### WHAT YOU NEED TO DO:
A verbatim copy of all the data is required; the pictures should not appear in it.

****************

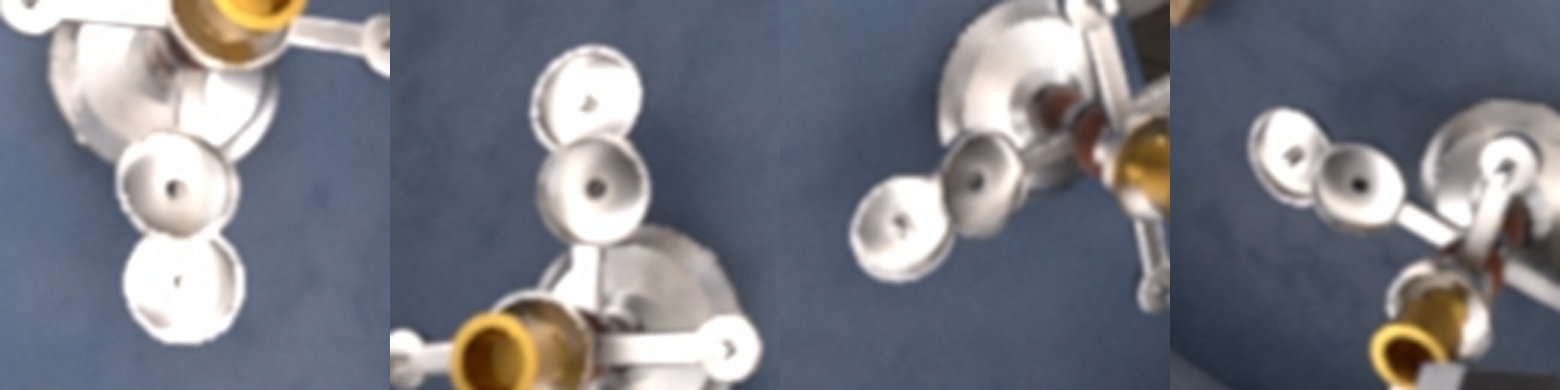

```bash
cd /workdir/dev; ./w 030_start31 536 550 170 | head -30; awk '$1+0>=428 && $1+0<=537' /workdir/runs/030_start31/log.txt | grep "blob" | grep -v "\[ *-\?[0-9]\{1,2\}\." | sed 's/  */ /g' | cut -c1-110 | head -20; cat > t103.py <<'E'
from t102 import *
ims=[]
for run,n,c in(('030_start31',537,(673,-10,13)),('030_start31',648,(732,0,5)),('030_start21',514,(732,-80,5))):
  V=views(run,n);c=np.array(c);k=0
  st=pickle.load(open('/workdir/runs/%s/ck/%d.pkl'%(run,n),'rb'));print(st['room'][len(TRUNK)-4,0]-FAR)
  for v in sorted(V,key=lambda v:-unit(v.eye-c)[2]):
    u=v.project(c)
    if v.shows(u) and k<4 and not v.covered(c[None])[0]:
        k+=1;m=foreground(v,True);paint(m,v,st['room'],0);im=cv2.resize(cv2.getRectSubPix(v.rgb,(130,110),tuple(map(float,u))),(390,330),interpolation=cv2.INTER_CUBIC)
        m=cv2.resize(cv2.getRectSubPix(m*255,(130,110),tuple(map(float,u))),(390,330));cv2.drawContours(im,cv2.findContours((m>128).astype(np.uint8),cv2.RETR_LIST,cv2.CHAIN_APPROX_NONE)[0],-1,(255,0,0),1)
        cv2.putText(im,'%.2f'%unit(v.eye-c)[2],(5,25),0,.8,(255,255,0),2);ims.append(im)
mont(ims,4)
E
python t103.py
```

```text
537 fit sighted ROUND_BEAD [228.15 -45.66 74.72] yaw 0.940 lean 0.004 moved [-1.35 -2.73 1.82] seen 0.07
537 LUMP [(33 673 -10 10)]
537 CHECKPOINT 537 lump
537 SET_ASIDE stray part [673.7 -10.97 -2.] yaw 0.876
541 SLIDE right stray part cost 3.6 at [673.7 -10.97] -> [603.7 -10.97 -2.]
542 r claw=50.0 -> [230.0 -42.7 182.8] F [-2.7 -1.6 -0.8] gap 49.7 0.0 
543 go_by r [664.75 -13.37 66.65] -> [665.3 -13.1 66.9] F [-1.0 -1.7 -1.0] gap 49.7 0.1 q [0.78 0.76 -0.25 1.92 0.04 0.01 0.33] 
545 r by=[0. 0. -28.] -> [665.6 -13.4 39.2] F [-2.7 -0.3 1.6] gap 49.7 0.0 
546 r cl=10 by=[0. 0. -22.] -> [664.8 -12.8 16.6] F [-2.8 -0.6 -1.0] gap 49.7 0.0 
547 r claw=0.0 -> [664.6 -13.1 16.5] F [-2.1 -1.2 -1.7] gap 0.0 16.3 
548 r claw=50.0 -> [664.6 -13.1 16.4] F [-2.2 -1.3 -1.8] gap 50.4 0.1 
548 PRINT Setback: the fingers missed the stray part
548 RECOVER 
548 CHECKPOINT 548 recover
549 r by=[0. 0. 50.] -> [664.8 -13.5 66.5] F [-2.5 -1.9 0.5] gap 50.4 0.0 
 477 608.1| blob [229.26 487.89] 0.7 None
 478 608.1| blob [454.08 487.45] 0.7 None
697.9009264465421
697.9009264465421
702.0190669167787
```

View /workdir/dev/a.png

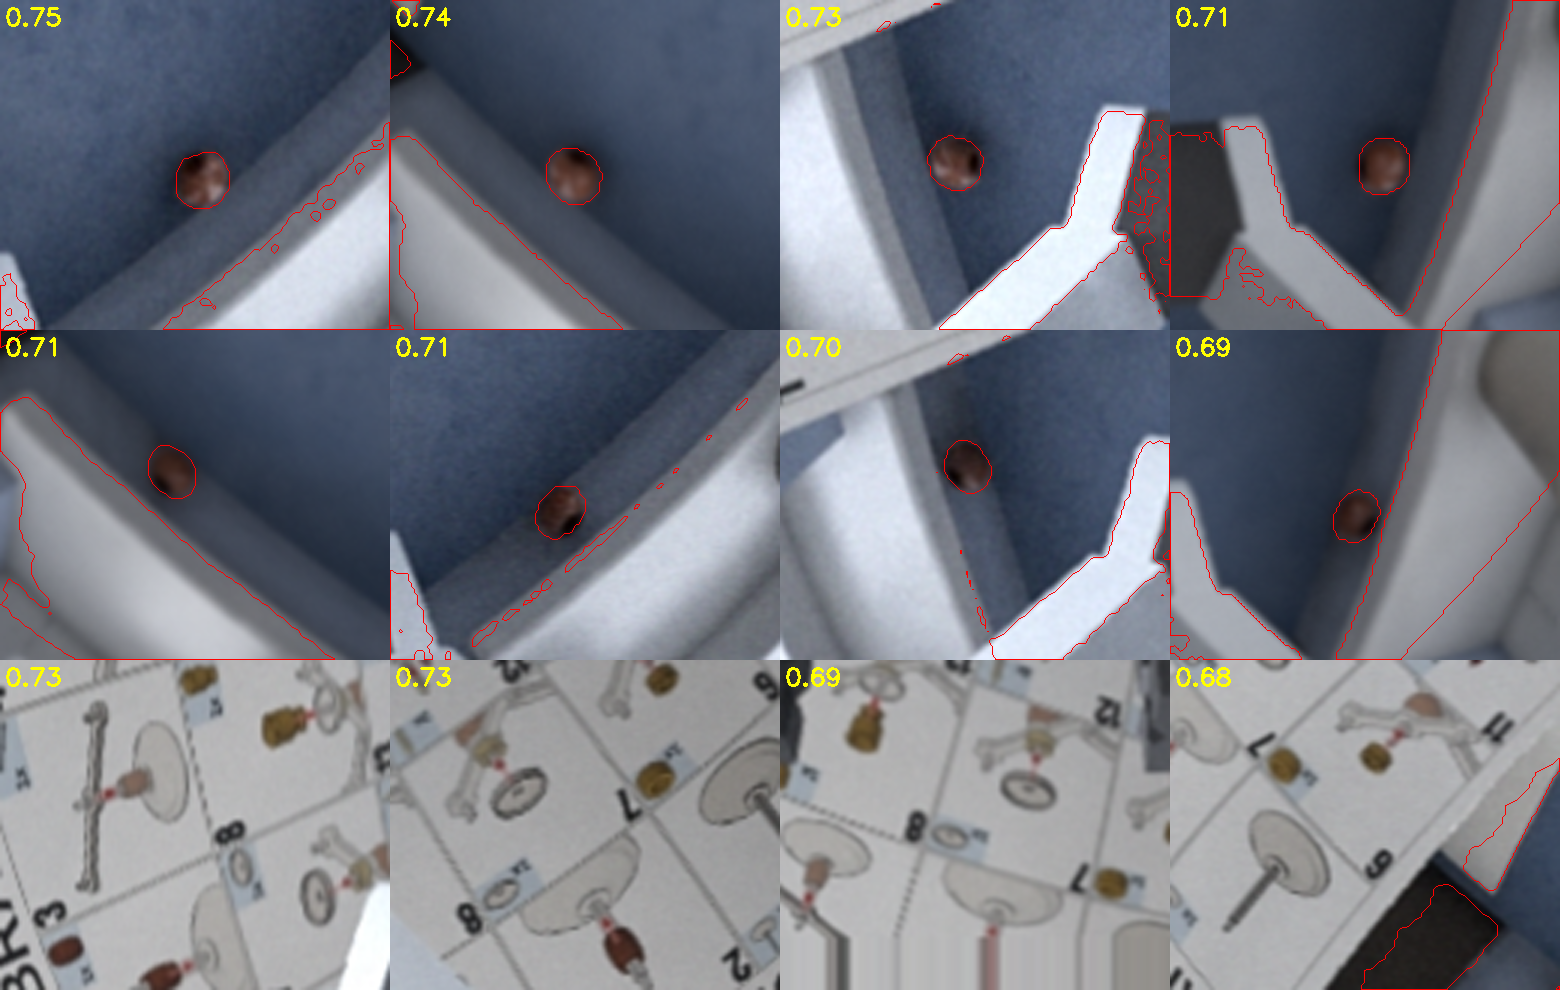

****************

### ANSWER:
```bash
cd /workdir/dev; ./w 030_start31 536 550 170 | head -30; awk '$1+0>=428 && $1+0<=537' /workdir/runs/030_start31/log.txt | grep "blob" | grep -v "\[ *-\?[0-9]\{1,2\}\." | sed 's/  */ /g' | cut -c1-110 | head -20; cat > t103.py <<'E'
from t102 import *
ims=[]
for run,n,c in(('030_start31',537,(673,-10,13)),('030_start31',648,(732,0,5)),('030_start21',514,(732,-80,5))):
  V=views(run,n);c=np.array(c);k=0
  st=pickle.load(open('/workdir/runs/%s/ck/%d.pkl'%(run,n),'rb'));print(st['room'][len(TRUNK)-4,0]-FAR)
  for v in sorted(V,key=lambda v:-unit(v.eye-c)[2]):
    u=v.project(c)
    if v.shows(u) and k<4 and not v.covered(c[None])[0]:
        k+=1;m=foreground(v,True);paint(m,v,st['room'],0);im=cv2.resize(cv2.getRectSubPix(v.rgb,(130,110),tuple(map(float,u))),(390,330),interpolation=cv2.INTER_CUBIC)
        m=cv2.resize(cv2.getRectSubPix(m*255,(130,110),tuple(map(float,u))),(390,330));cv2.drawContours(im,cv2.findContours((m>128).astype(np.uint8),cv2.RETR_LIST,cv2.CHAIN_APPROX_NONE)[0],-1,(255,0,0),1)
        cv2.putText(im,'%.2f'%unit(v.eye-c)[2],(5,25),0,.8,(255,255,0),2);ims.append(im)
mont(ims,4)
E
python t103.py
```

```text
537 fit sighted ROUND_BEAD [228.15 -45.66 74.72] yaw 0.940 lean 0.004 moved [-1.35 -2.73 1.82] seen 0.07
537 LUMP [(33 673 -10 10)]
537 CHECKPOINT 537 lump
537 SET_ASIDE stray part [673.7 -10.97 -2.] yaw 0.876
541 SLIDE right stray part cost 3.6 at [673.7 -10.97] -> [603.7 -10.97 -2.]
542 r claw=50.0 -> [230.0 -42.7 182.8] F [-2.7 -1.6 -0.8] gap 49.7 0.0 
543 go_by r [664.75 -13.37 66.65] -> [665.3 -13.1 66.9] F [-1.0 -1.7 -1.0] gap 49.7 0.1 q [0.78 0.76 -0.25 1.92 0.04 0.01 0.33] 
545 r by=[0. 0. -28.] -> [665.6 -13.4 39.2] F [-2.7 -0.3 1.6] gap 49.7 0.0 
546 r cl=10 by=[0. 0. -22.] -> [664.8 -12.8 16.6] F [-2.8 -0.6 -1.0] gap 49.7 0.0 
547 r claw=0.0 -> [664.6 -13.1 16.5] F [-2.1 -1.2 -1.7] gap 0.0 16.3 
548 r claw=50.0 -> [664.6 -13.1 16.4] F [-2.2 -1.3 -1.8] gap 50.4 0.1 
548 PRINT Setback: the fingers missed the stray part
548 RECOVER 
548 CHECKPOINT 548 recover
549 r by=[0. 0. 50.] -> [664.8 -13.5 66.5] F [-2.5 -1.9 0.5] gap 50.4 0.0 
 477 608.1| blob [229.26 487.89] 0.7 None
 478 608.1| blob [454.08 487.45] 0.7 None
697.9009264465421
697.9009264465421
702.0190669167787
```

View /workdir/dev/a.png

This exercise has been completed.